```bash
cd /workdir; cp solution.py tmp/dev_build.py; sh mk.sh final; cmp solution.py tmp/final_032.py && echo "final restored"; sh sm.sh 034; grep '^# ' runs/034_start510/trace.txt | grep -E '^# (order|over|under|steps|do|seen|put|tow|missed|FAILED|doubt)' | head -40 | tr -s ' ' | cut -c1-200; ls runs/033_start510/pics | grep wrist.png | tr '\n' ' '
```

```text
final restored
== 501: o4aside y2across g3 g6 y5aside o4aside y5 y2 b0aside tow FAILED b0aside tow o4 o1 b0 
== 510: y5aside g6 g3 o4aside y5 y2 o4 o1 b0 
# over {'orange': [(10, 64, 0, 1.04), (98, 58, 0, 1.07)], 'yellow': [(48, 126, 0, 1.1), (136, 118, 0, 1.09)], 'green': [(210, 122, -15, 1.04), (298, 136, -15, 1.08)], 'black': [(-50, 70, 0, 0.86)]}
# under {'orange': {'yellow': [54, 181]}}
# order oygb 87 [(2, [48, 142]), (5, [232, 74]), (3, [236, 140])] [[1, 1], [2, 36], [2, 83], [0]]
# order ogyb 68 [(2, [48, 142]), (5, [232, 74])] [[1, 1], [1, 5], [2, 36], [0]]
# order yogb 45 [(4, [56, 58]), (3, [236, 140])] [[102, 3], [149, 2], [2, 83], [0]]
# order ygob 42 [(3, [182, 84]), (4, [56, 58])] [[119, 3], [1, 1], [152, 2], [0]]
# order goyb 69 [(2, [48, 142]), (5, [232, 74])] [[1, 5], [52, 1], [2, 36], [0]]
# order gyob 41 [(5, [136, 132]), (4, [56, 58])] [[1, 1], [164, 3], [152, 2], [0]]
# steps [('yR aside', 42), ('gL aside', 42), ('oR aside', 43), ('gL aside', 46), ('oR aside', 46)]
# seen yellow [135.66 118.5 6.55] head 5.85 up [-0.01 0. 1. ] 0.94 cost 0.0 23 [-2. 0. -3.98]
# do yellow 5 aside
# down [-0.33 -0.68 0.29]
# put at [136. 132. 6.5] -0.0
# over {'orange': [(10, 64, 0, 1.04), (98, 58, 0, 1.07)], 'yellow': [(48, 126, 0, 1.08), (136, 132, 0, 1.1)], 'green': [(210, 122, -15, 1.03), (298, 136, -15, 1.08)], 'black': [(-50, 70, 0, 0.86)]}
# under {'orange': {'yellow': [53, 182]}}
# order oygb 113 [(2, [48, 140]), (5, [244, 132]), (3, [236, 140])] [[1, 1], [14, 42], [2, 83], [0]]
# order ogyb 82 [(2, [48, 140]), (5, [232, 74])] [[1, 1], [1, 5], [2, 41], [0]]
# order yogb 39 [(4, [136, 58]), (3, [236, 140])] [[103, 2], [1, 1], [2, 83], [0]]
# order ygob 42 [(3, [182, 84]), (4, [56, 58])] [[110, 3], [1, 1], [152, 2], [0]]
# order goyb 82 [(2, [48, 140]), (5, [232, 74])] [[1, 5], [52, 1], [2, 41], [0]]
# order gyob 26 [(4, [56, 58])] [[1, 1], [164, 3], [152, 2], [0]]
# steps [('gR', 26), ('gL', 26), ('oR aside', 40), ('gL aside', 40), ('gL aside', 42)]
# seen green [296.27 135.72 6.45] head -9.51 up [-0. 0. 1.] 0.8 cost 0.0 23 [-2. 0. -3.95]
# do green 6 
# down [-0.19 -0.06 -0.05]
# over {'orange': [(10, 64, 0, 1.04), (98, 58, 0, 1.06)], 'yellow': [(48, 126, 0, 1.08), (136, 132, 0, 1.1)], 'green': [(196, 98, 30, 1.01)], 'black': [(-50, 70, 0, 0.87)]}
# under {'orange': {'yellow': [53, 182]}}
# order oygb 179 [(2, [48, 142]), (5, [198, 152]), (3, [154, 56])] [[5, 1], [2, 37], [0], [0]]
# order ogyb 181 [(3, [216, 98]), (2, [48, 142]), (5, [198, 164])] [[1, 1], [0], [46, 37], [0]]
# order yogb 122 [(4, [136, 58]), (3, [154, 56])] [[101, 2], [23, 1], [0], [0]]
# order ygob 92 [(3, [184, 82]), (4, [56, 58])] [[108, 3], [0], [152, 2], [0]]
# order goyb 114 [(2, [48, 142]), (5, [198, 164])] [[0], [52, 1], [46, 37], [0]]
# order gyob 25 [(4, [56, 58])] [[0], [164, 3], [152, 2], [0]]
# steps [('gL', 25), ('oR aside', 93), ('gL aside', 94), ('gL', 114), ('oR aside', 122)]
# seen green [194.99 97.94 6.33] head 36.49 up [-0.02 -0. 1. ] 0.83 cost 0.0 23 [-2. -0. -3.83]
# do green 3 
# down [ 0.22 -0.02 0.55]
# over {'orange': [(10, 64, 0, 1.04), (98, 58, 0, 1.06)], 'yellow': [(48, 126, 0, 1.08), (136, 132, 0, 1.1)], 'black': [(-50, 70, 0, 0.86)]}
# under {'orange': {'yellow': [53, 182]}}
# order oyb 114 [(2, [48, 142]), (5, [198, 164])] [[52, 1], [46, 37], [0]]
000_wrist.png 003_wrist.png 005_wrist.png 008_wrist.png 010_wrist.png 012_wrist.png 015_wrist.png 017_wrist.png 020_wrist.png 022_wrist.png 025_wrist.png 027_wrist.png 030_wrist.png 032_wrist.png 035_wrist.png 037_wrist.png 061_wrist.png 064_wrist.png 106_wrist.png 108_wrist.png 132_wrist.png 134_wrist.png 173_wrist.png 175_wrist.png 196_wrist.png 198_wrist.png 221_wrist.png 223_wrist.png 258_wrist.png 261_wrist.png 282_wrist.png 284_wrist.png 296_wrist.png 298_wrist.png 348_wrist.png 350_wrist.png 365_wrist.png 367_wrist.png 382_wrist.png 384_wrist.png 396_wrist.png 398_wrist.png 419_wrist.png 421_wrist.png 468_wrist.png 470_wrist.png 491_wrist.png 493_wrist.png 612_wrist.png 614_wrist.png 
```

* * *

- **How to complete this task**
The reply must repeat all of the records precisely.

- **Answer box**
```bash
cd /workdir; cp solution.py tmp/dev_build.py; sh mk.sh final; cmp solution.py tmp/final_032.py && echo "final restored"; sh sm.sh 034; grep '^# ' runs/034_start510/trace.txt | grep -E '^# (order|over|under|steps|do|seen|put|tow|missed|FAILED|doubt)' | head -40 | tr -s ' ' | cut -c1-200; ls runs/033_start510/pics | grep wrist.png | tr '\n' ' '
```

```text
final restored
== 501: o4aside y2across g3 g6 y5aside o4aside y5 y2 b0aside tow FAILED b0aside tow o4 o1 b0 
== 510: y5aside g6 g3 o4aside y5 y2 o4 o1 b0 
# over {'orange': [(10, 64, 0, 1.04), (98, 58, 0, 1.07)], 'yellow': [(48, 126, 0, 1.1), (136, 118, 0, 1.09)], 'green': [(210, 122, -15, 1.04), (298, 136, -15, 1.08)], 'black': [(-50, 70, 0, 0.86)]}
# under {'orange': {'yellow': [54, 181]}}
# order oygb 87 [(2, [48, 142]), (5, [232, 74]), (3, [236, 140])] [[1, 1], [2, 36], [2, 83], [0]]
# order ogyb 68 [(2, [48, 142]), (5, [232, 74])] [[1, 1], [1, 5], [2, 36], [0]]
# order yogb 45 [(4, [56, 58]), (3, [236, 140])] [[102, 3], [149, 2], [2, 83], [0]]
# order ygob 42 [(3, [182, 84]), (4, [56, 58])] [[119, 3], [1, 1], [152, 2], [0]]
# order goyb 69 [(2, [48, 142]), (5, [232, 74])] [[1, 5], [52, 1], [2, 36], [0]]
# order gyob 41 [(5, [136, 132]), (4, [56, 58])] [[1, 1], [164, 3], [152, 2], [0]]
# steps [('yR aside', 42), ('gL aside', 42), ('oR aside', 43), ('gL aside', 46), ('oR aside', 46)]
# seen yellow [135.66 118.5 6.55] head 5.85 up [-0.01 0. 1. ] 0.94 cost 0.0 23 [-2. 0. -3.98]
# do yellow 5 aside
# down [-0.33 -0.68 0.29]
# put at [136. 132. 6.5] -0.0
# over {'orange': [(10, 64, 0, 1.04), (98, 58, 0, 1.07)], 'yellow': [(48, 126, 0, 1.08), (136, 132, 0, 1.1)], 'green': [(210, 122, -15, 1.03), (298, 136, -15, 1.08)], 'black': [(-50, 70, 0, 0.86)]}
# under {'orange': {'yellow': [53, 182]}}
# order oygb 113 [(2, [48, 140]), (5, [244, 132]), (3, [236, 140])] [[1, 1], [14, 42], [2, 83], [0]]
# order ogyb 82 [(2, [48, 140]), (5, [232, 74])] [[1, 1], [1, 5], [2, 41], [0]]
# order yogb 39 [(4, [136, 58]), (3, [236, 140])] [[103, 2], [1, 1], [2, 83], [0]]
# order ygob 42 [(3, [182, 84]), (4, [56, 58])] [[110, 3], [1, 1], [152, 2], [0]]
# order goyb 82 [(2, [48, 140]), (5, [232, 74])] [[1, 5], [52, 1], [2, 41], [0]]
# order gyob 26 [(4, [56, 58])] [[1, 1], [164, 3], [152, 2], [0]]
# steps [('gR', 26), ('gL', 26), ('oR aside', 40), ('gL aside', 40), ('gL aside', 42)]
# seen green [296.27 135.72 6.45] head -9.51 up [-0. 0. 1.] 0.8 cost 0.0 23 [-2. 0. -3.95]
# do green 6 
# down [-0.19 -0.06 -0.05]
# over {'orange': [(10, 64, 0, 1.04), (98, 58, 0, 1.06)], 'yellow': [(48, 126, 0, 1.08), (136, 132, 0, 1.1)], 'green': [(196, 98, 30, 1.01)], 'black': [(-50, 70, 0, 0.87)]}
# under {'orange': {'yellow': [53, 182]}}
# order oygb 179 [(2, [48, 142]), (5, [198, 152]), (3, [154, 56])] [[5, 1], [2, 37], [0], [0]]
# order ogyb 181 [(3, [216, 98]), (2, [48, 142]), (5, [198, 164])] [[1, 1], [0], [46, 37], [0]]
# order yogb 122 [(4, [136, 58]), (3, [154, 56])] [[101, 2], [23, 1], [0], [0]]
# order ygob 92 [(3, [184, 82]), (4, [56, 58])] [[108, 3], [0], [152, 2], [0]]
# order goyb 114 [(2, [48, 142]), (5, [198, 164])] [[0], [52, 1], [46, 37], [0]]
# order gyob 25 [(4, [56, 58])] [[0], [164, 3], [152, 2], [0]]
# steps [('gL', 25), ('oR aside', 93), ('gL aside', 94), ('gL', 114), ('oR aside', 122)]
# seen green [194.99 97.94 6.33] head 36.49 up [-0.02 -0. 1. ] 0.83 cost 0.0 23 [-2. -0. -3.83]
# do green 3 
# down [ 0.22 -0.02 0.55]
# over {'orange': [(10, 64, 0, 1.04), (98, 58, 0, 1.06)], 'yellow': [(48, 126, 0, 1.08), (136, 132, 0, 1.1)], 'black': [(-50, 70, 0, 0.86)]}
# under {'orange': {'yellow': [53, 182]}}
# order oyb 114 [(2, [48, 142]), (5, [198, 164])] [[52, 1], [46, 37], [0]]
000_wrist.png 003_wrist.png 005_wrist.png 008_wrist.png 010_wrist.png 012_wrist.png 015_wrist.png 017_wrist.png 020_wrist.png 022_wrist.png 025_wrist.png 027_wrist.png 030_wrist.png 032_wrist.png 035_wrist.png 037_wrist.png 061_wrist.png 064_wrist.png 106_wrist.png 108_wrist.png 132_wrist.png 134_wrist.png 173_wrist.png 175_wrist.png 196_wrist.png 198_wrist.png 221_wrist.png 223_wrist.png 258_wrist.png 261_wrist.png 282_wrist.png 284_wrist.png 296_wrist.png 298_wrist.png 348_wrist.png 350_wrist.png 365_wrist.png 367_wrist.png 382_wrist.png 384_wrist.png 396_wrist.png 398_wrist.png 419_wrist.png 421_wrist.png 468_wrist.png 470_wrist.png 491_wrist.png 493_wrist.png 612_wrist.png 614_wrist.png 
```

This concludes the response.